This song came on while I was driving home from work earlier and it reminded me of how I used to be a trendsetter among my friends for new music.
I was still in high school when this song came out. It was played heavily on the radio and MTV (back before streaming or even YouTube existed on the internet those were the main sources of hearing music) and I really liked the song. It easily got stuck in my head.
Since I had a part-time job, making my own money, and a passion for music, I spent a lot of time wandering around record stores, and when I saw this CD, I quickly bought it.
At first, my friends kind of made fun of me.
"You bought an entire album just because of one song?"
To which I would always reply, "It's actually a damn good album!"

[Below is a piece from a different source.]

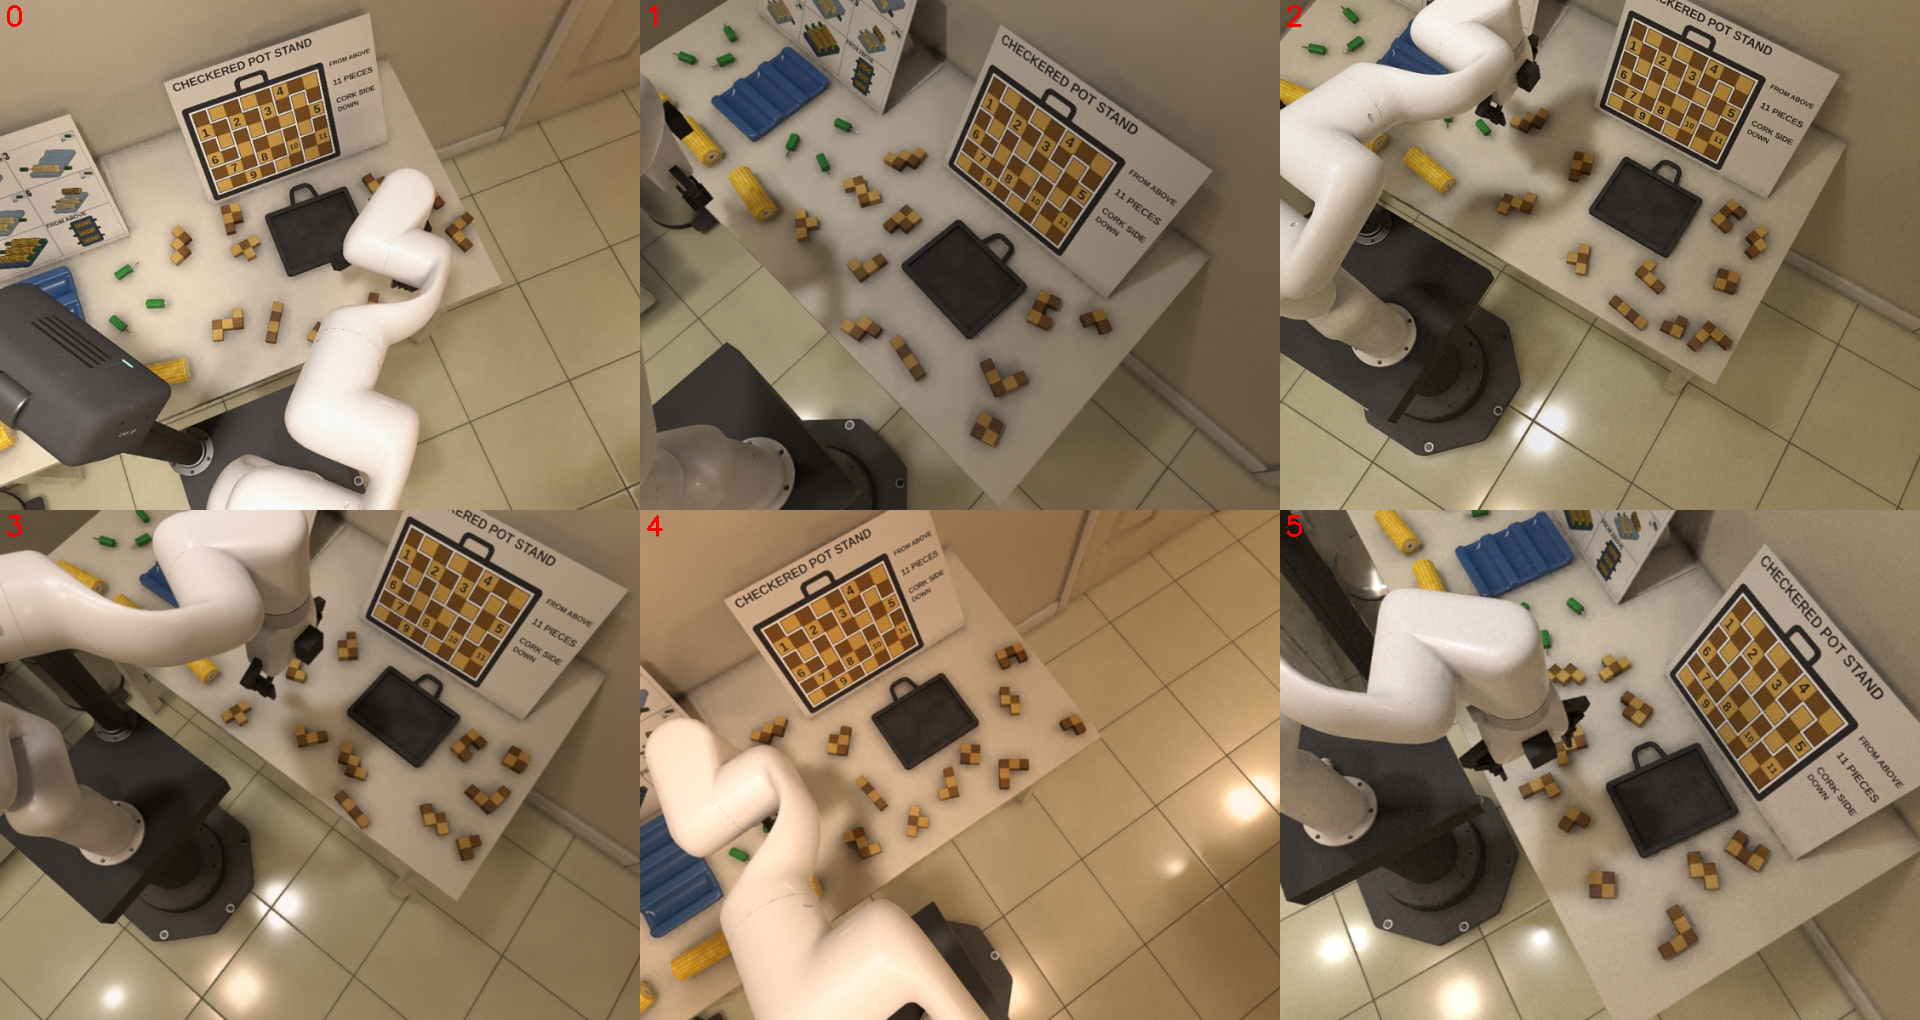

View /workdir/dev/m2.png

Being the nice guy that I was, I would let me friends borrow that CD. When they returned it, they would almost always admit that I was right and they were going to buy their own copies.
It didn't stop with just this one album or this one band. It also wasn't always the 'popular' music on the radio. There were other ways that I would hear of new music that wasn't really playing anywhere that public.
I would often buy a CD that my friends had never heard of before, pop it into the CD player on my car stereo and drive around listening to it with my friends, getting them hooked on the same great music I enjoyed.
This actually went on for several years. I wouldn't exactly claim that I was single-handedly responsible for getting several non-American bands more popular down here in Dallas back in the 90s and early 2000s, but I definitely did help a lot to make that happen.
Once it became easier and easier to find random music online, along with the eventual algorithms, my trendsetter days started fading. I still try to expose my friends to stuff they have not heard of before, but it's not as easy to do as it used to be.
The main downside to this internet era of music, is that many people have returned to just listening to "that one popular song" that plays too often, and never take the time to check out entire albums of music.
The often unheard songs are frequently just as good, if not better, than the one playing everywhere else.